15th Speech in Noise Workshop, 11-12 January 2024, Potsdam, Germany 15th Speech in Noise Workshop, 11-12 January 2024, Potsdam, Germany

P32Session 2 (Friday 12 January 2024, 09:00-11:30)
Effects of task-irrelevant whispered speech on short-term memory

Florian Kattner, Cosima M. A. Stokar von Neuforn, Patrizia F. Scholz
Health and Medical University, Potsdam, Germany

Lia Downing, Julia Föcker
University of Lincoln, Lincoln, UK

Irrelevant background speech is known to disrupt cognitive performance either by interfering with specific processes (e.g., serial rehearsal) or through attentional capture. Here, two experiments are presented to test the disruptive effect of whispered background speech in a serial recall task. According to an interference-by-process account, whispered speech should be less disruptive due to its reduced amplitude modulations and temporal fine structure compared to loud speech, thus providing weaker order cues to the auditory system and inducing less interference with seriation processes. However, due to the enhanced listening effort to process whispered speech (when presented in a comprehensible language), it could be argued that additional attentional resources will be demanded thus producing more disruption of serial recall. In Experiment 1, to-be-remembered letters were presented visually on the screen while either voiced or whispered to-be-ignored speech was presented via headphones. Half of the speech trials contained only a single German word that was played repeatedly (steady-state), whereas the other trials contained a full German sentence. Memory accuracy was significantly lower in the presence of sentential speech compared to steady-state words, indicating interference-by-process. More importantly, whispered speech produced more disruption compared to loud speech, indicating an additive effect of attentional capture potentially due to enhanced listening effort required to process semantic information.
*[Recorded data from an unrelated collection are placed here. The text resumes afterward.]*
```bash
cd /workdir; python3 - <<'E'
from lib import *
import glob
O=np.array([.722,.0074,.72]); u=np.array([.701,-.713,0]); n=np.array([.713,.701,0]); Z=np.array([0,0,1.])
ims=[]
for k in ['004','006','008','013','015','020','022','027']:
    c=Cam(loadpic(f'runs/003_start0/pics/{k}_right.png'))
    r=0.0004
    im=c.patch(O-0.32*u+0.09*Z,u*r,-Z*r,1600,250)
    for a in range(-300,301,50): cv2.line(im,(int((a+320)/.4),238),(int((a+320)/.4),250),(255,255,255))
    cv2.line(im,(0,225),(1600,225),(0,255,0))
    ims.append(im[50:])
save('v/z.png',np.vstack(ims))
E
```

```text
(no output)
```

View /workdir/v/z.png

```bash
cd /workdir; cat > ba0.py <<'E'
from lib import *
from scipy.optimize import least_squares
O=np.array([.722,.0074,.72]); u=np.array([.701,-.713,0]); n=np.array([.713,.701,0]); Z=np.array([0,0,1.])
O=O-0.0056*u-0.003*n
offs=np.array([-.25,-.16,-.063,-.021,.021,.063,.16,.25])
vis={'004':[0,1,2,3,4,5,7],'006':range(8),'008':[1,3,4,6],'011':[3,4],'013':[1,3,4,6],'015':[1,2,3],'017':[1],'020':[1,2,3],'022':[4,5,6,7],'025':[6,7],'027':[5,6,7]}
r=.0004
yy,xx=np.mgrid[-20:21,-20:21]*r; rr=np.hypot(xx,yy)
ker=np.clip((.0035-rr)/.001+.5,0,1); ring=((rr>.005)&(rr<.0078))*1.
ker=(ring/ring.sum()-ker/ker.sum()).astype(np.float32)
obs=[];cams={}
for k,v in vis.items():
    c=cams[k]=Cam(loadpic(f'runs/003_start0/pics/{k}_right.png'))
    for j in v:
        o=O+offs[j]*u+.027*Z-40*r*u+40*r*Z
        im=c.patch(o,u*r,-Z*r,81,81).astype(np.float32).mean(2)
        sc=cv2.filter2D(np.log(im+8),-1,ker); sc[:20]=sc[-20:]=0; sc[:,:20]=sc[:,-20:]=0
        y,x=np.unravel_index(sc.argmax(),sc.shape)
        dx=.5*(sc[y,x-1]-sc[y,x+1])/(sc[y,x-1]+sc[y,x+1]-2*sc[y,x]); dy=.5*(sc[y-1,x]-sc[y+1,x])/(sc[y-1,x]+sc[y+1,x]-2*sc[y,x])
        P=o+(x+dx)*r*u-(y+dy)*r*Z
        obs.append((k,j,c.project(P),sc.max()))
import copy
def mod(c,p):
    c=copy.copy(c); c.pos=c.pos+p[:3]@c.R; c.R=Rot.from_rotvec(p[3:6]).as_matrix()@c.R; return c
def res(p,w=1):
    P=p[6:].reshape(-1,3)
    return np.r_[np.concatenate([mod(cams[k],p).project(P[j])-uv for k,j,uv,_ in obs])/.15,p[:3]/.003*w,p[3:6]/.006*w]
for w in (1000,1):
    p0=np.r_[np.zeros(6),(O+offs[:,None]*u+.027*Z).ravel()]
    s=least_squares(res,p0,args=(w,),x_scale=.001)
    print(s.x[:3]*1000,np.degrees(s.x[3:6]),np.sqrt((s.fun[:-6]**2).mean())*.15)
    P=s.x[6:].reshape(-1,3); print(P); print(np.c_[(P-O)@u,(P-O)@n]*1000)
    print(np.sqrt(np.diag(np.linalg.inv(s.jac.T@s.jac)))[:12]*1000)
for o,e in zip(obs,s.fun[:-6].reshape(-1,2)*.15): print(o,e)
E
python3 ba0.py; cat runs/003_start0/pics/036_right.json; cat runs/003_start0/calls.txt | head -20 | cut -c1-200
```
To test specifically whether the disruptive effect of whispered speech was due to enhanced listening effort, the same German speech materials were presented to a sample of English participants who did not speak or understand German in Experiment 2. It was found that in this case whispered speech was less disruptive than loud speech, indicating that psychoacoustic speech properties may dominate when no listening effort is demanded as in case of an incomprehensible language.